Wenn mich der Lachflash trifft

26.10.2016, 11:36 Uhr
Narkoleptiker haben mit vielen Vorurteilen zu kämpfen. In der Schule zwischendurch ein Schläfchen zu halten, ist für sie kein Spaß, sondern bittere Notwendigkeit.

© Bild: Paulina Rebbe Narkoleptiker haben mit vielen Vorurteilen zu kämpfen. In der Schule zwischendurch ein Schläfchen zu halten, ist für sie kein Spaß, sondern bittere Notwendigkeit.

„Irinaaa, aufwachen!“ Nein, es ist nicht früh morgens, sondern mitten am Nachmittag. Und nein, ich gönne mir auch keinen kleinen Mittagsschlaf. Ich bin in der S-Bahn auf dem Nachhauseweg eingeschlafen und hätte meine Station verpasst, wäre meine hilfsbereite Freundin nicht gewesen. Mal wieder.

Dass ich tagsüber oft extrem müde bin, ist für mich Alltag. Und zwar nicht, weil ich bis spät in die Nacht gefeiert oder gepaukt habe. Aber das checken die wenigsten Leute: Ich habe Narkolepsie, eine seltene Schlafkrankheit. Doch das war nicht immer so.

Der Ausbruch

Rückblende: Ein strahlender Maitag vor vier Jahren.
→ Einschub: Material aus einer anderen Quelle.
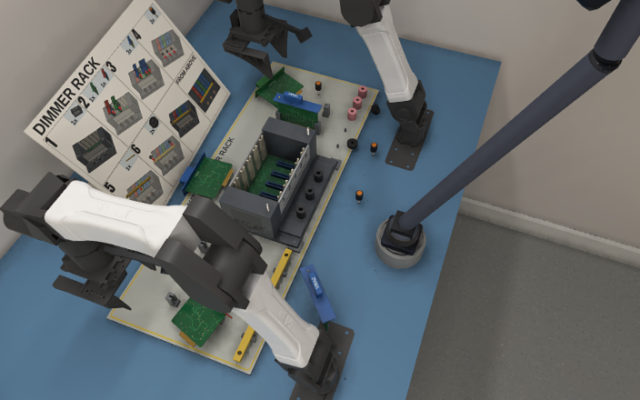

Es ist Mittagspause in der Schule, und ich bin mit meinen Freundinnen bei unserem Lieblingsimbiss. „Mensch, was war denn los in Deutsch? Dir sind ja fast die Augen zugefallen, dabei war’s doch total spannend diesmal!“ Ich zucke mit den Schultern: „Weiß auch nicht“, entgegne ich der Freundin.

Ich bin schon seit voriger Woche viel müder als sonst und das ohne ersichtlichen Grund. Aber es ist auch recht stressig zur Zeit, mit den ganzen Schulaufgaben. Also mache ich mir keine weiteren Gedanken.

Meine Freundinnen albern unterdessen weiter rum und erzählen von einem lustigen Erlebnis in Mathe. Wir prusten los, es ist einfach zu komisch. Plötzlich merke ich, dass mein Kopf leicht nach vorne sackt. Mein Lachen wird seltsam tonlos, und meine Mundwinkel zucken. „Nicht umfallen, Irina, soo lustig war’s auch wieder nicht“, sagt eine Freundin grinsend.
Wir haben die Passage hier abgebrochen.